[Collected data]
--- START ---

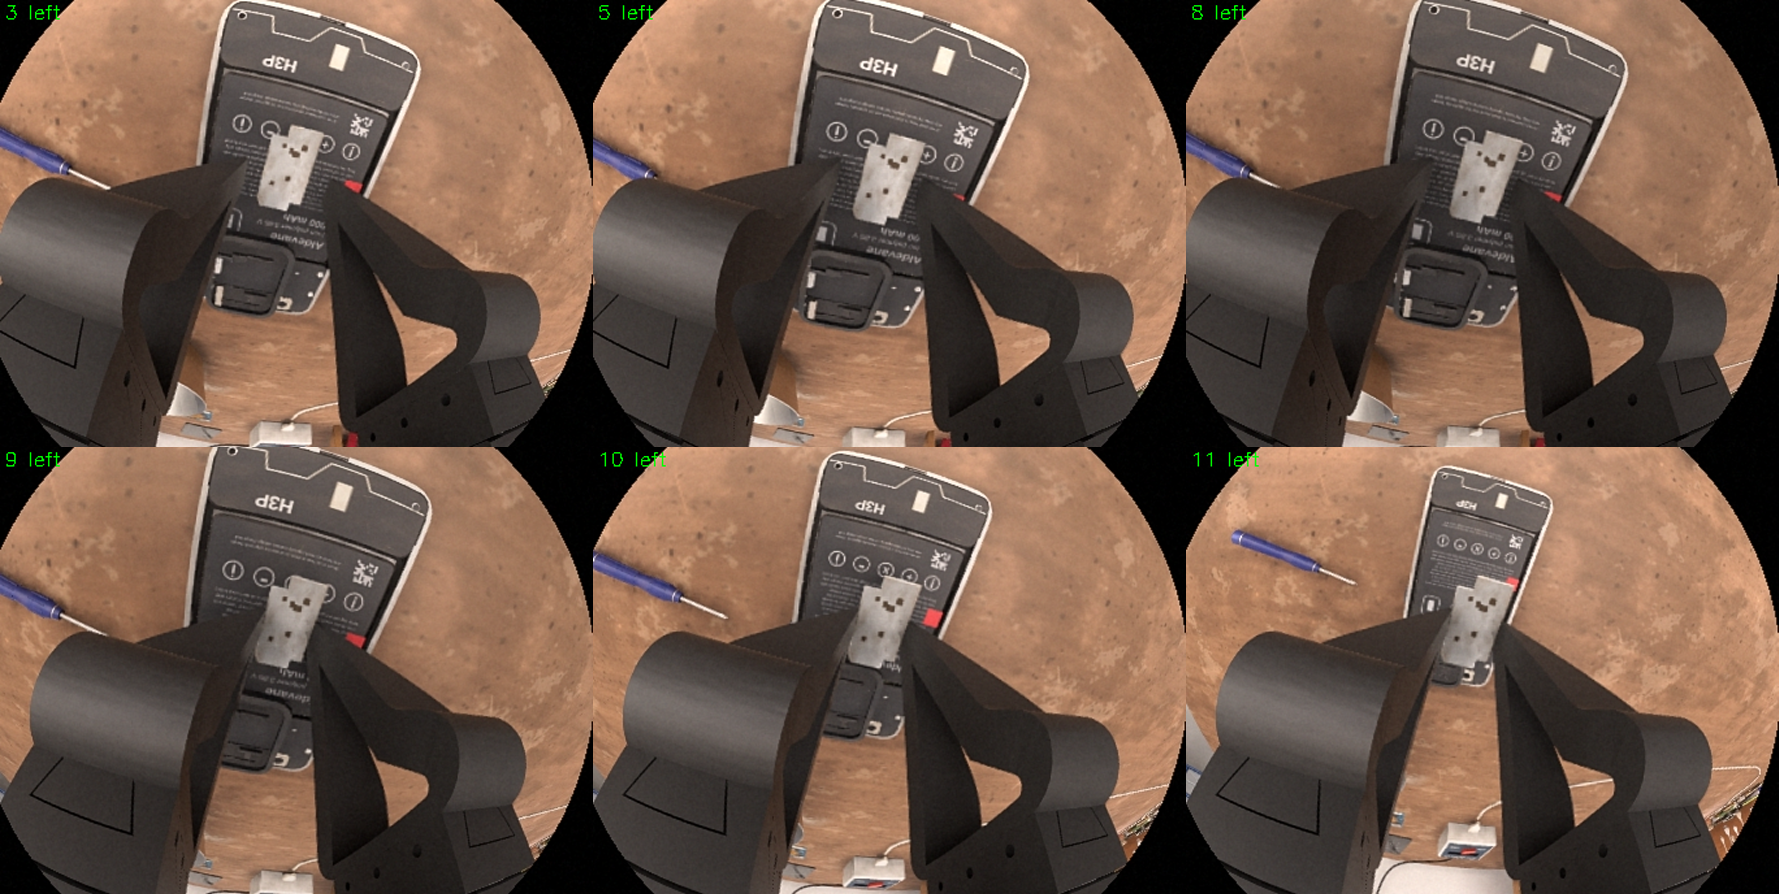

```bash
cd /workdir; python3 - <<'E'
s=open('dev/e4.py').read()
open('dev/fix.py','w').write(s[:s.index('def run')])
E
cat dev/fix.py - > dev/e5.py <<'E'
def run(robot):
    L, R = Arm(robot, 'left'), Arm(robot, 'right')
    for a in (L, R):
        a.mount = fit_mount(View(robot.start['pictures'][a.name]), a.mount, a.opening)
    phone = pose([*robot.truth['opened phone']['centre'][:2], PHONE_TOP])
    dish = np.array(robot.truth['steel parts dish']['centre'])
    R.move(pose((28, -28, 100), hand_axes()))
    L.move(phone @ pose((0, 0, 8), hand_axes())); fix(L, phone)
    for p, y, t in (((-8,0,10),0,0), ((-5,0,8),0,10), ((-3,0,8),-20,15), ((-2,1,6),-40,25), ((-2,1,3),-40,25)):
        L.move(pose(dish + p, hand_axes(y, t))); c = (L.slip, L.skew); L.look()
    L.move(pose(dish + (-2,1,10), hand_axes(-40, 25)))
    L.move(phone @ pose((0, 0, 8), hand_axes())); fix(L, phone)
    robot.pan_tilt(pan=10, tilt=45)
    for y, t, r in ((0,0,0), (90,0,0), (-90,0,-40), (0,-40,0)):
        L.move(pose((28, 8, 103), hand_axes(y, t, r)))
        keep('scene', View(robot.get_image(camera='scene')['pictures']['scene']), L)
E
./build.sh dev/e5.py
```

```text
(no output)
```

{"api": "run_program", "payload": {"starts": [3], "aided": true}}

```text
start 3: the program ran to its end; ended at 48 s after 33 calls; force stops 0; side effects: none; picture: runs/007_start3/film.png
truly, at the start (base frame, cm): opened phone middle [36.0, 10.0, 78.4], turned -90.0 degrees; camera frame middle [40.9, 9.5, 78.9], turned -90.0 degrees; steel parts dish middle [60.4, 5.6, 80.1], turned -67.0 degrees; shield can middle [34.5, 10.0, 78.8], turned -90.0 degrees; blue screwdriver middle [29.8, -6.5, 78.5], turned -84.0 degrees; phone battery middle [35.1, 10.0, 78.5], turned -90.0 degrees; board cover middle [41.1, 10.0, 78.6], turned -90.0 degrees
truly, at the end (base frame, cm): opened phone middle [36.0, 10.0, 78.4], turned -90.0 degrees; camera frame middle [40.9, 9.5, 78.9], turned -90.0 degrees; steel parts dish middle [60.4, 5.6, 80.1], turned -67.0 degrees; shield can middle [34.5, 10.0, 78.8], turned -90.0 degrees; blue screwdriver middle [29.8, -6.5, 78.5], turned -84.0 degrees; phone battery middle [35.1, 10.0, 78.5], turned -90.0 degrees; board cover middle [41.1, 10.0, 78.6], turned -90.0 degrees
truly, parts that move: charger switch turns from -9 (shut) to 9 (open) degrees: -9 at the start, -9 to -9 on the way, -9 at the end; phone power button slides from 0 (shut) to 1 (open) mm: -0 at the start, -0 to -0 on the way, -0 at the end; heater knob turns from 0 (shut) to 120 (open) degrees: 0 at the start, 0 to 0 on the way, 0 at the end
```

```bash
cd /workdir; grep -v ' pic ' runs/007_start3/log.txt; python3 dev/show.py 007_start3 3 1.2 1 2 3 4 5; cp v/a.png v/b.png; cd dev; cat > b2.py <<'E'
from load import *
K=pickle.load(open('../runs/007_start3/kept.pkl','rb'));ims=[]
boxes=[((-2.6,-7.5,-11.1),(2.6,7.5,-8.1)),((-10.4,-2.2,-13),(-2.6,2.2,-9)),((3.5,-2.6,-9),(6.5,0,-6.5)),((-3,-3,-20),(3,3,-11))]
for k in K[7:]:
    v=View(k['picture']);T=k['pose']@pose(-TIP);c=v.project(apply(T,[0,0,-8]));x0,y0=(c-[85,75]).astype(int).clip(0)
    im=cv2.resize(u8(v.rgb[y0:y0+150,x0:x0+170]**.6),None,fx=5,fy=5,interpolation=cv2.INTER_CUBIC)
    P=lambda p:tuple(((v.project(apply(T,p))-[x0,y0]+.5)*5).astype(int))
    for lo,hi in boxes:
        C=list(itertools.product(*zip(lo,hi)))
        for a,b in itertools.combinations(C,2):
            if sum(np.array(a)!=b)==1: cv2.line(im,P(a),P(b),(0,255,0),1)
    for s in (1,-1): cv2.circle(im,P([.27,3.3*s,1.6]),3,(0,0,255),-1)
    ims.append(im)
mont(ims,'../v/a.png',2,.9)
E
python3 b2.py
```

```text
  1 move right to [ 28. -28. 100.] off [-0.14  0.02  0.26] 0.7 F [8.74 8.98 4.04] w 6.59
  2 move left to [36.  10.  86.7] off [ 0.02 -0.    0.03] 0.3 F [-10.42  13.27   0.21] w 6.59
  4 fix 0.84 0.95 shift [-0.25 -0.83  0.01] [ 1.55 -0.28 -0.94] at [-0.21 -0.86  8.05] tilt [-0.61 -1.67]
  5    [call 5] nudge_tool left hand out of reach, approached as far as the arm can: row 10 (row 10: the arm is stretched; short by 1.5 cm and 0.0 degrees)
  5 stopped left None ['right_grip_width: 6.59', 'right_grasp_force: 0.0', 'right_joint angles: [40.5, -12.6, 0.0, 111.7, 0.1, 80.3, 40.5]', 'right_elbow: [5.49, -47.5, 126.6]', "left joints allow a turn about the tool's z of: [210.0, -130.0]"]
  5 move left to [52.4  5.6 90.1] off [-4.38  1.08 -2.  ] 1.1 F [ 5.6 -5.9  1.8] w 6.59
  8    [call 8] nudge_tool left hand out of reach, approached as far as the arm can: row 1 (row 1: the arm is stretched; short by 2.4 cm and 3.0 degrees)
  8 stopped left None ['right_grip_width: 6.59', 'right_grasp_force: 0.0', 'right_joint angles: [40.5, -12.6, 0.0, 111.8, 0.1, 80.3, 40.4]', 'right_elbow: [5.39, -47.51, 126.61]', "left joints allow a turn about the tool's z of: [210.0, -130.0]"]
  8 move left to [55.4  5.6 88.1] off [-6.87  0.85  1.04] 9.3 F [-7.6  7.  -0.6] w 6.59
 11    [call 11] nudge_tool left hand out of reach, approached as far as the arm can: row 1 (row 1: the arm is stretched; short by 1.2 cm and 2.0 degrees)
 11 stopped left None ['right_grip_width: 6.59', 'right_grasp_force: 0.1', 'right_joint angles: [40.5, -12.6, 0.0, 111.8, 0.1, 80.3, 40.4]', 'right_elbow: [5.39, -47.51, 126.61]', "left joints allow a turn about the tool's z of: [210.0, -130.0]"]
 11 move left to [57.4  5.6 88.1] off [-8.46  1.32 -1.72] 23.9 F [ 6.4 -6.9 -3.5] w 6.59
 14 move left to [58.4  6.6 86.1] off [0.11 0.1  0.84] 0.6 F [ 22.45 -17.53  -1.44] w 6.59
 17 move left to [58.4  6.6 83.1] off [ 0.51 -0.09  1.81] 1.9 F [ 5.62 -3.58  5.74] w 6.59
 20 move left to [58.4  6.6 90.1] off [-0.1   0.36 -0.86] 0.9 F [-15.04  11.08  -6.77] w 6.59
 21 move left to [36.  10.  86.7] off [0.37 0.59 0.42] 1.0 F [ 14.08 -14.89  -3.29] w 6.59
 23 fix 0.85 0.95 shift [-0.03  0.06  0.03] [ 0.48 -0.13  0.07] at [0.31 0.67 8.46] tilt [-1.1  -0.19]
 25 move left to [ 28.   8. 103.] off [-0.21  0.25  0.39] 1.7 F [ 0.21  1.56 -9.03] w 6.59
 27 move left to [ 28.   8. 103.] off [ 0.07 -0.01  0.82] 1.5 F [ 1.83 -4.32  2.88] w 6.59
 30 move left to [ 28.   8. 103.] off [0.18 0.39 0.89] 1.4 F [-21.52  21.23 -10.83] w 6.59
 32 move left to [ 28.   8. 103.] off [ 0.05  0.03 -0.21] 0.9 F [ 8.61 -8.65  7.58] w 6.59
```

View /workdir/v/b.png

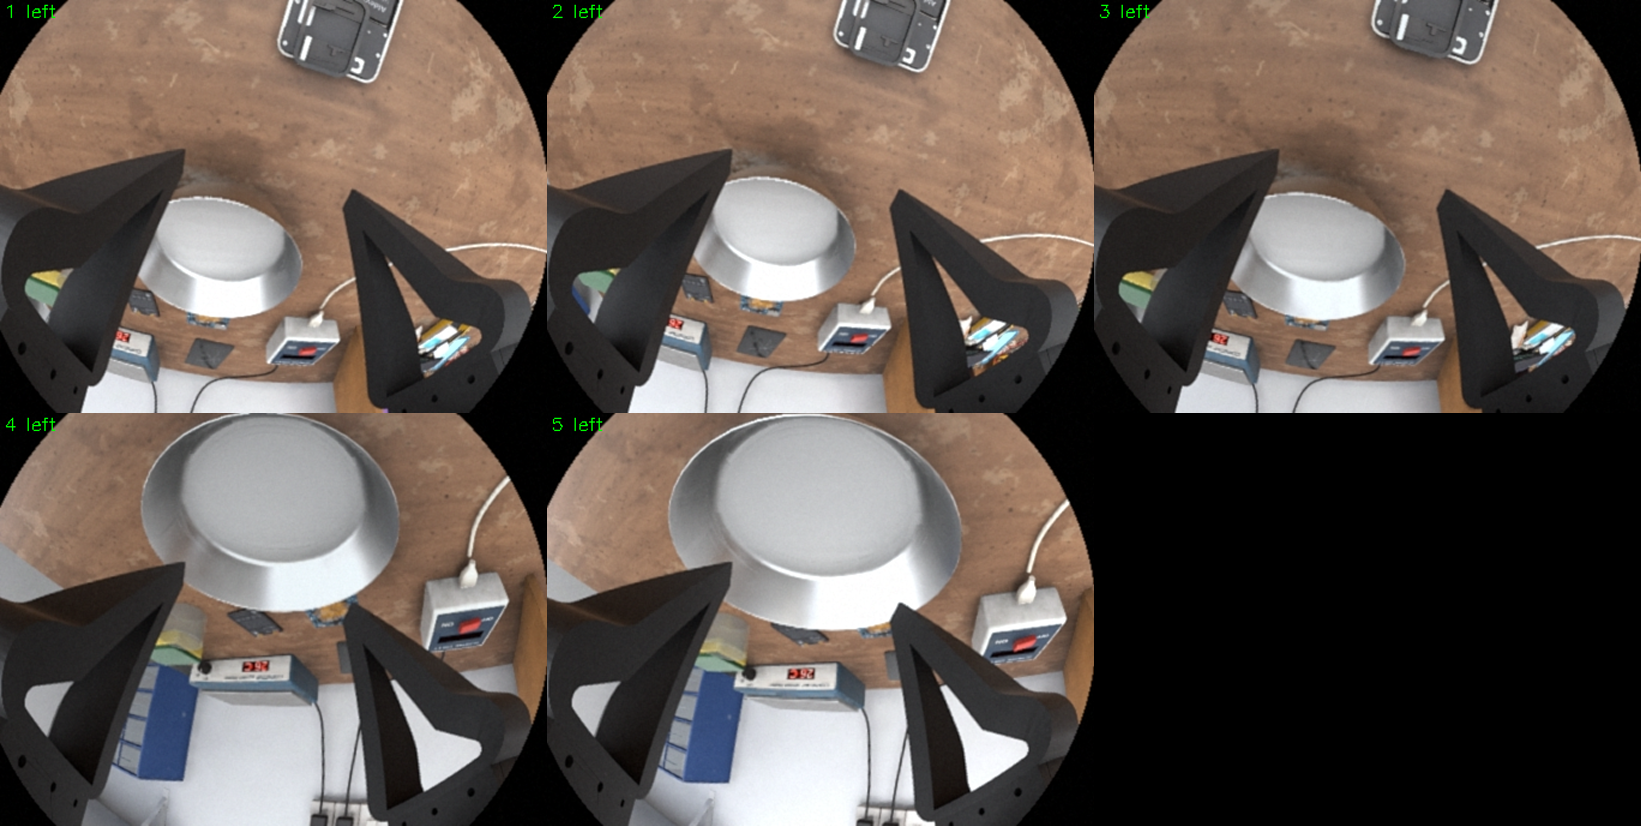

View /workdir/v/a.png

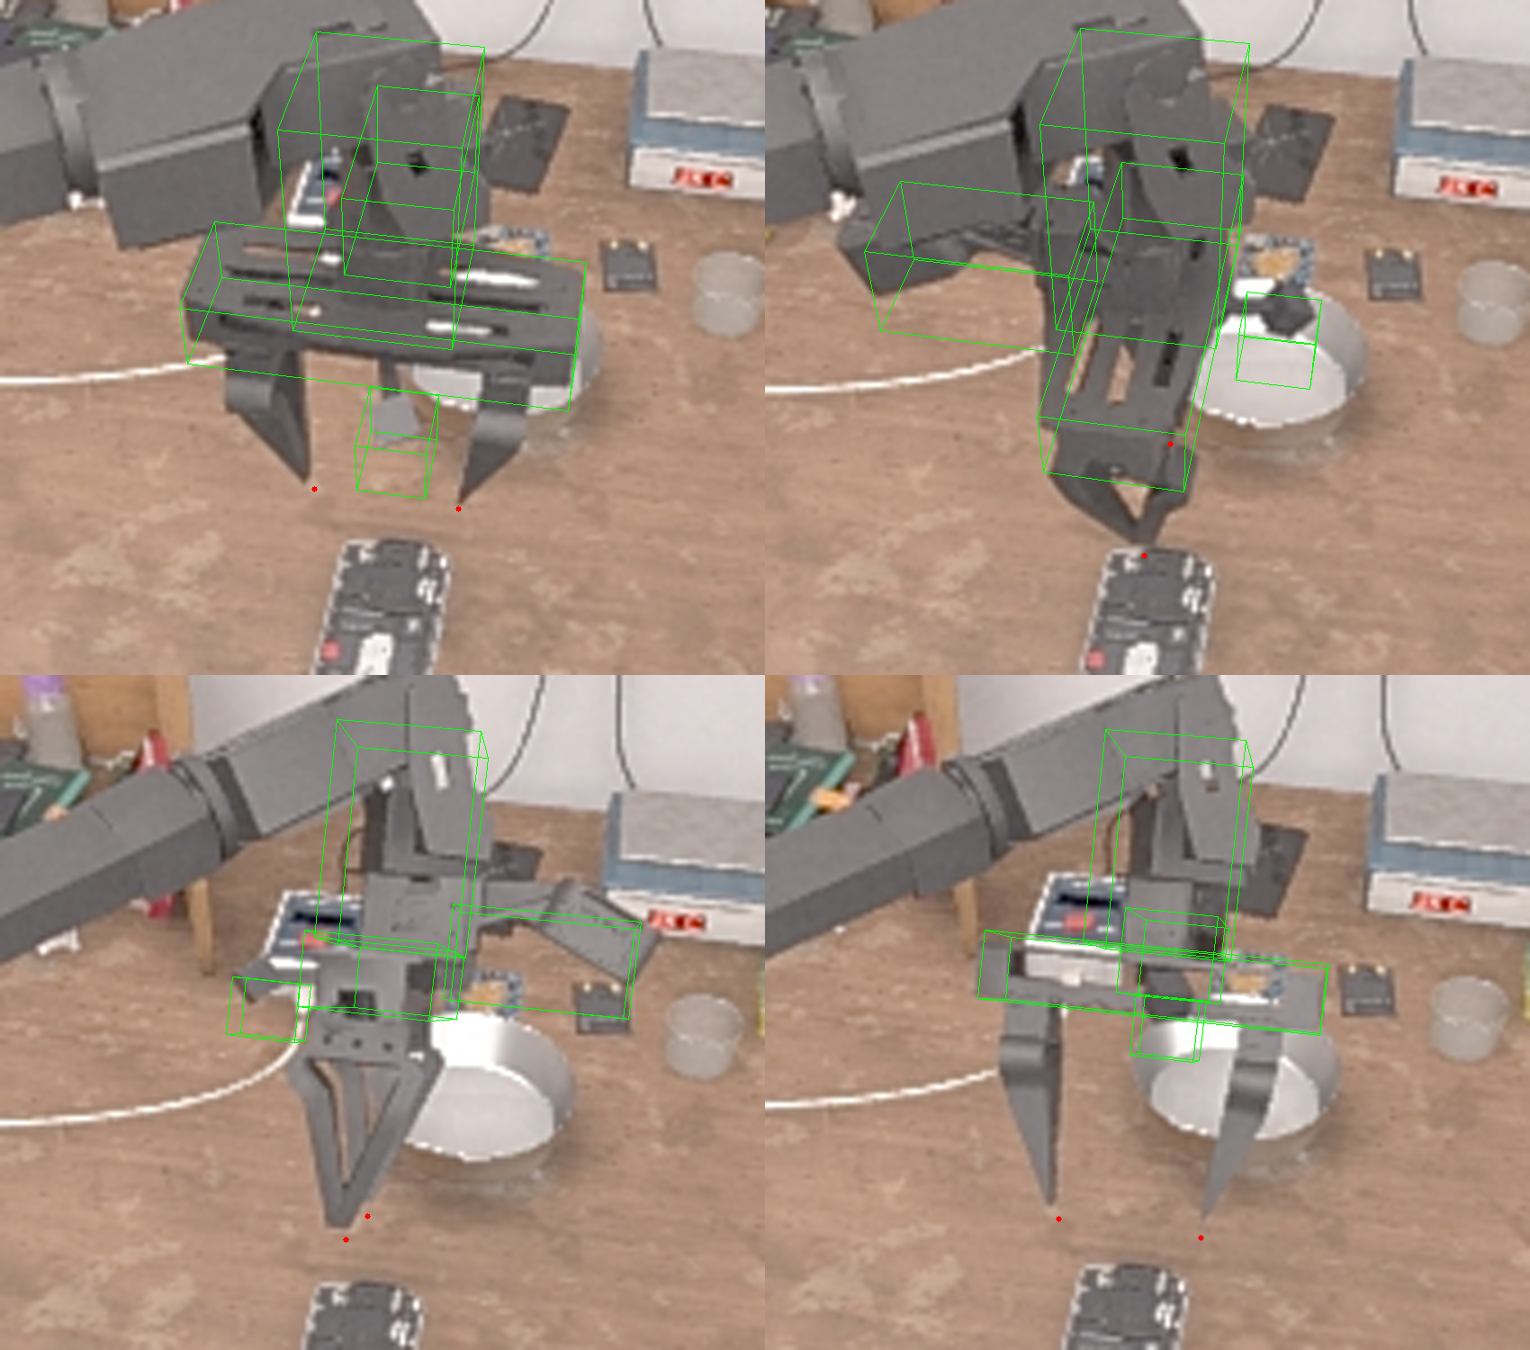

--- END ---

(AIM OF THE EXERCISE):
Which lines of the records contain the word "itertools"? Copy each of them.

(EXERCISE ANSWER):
        C=list(itertools.product(*zip(lo,hi)))
        for a,b in itertools.combinations(C,2):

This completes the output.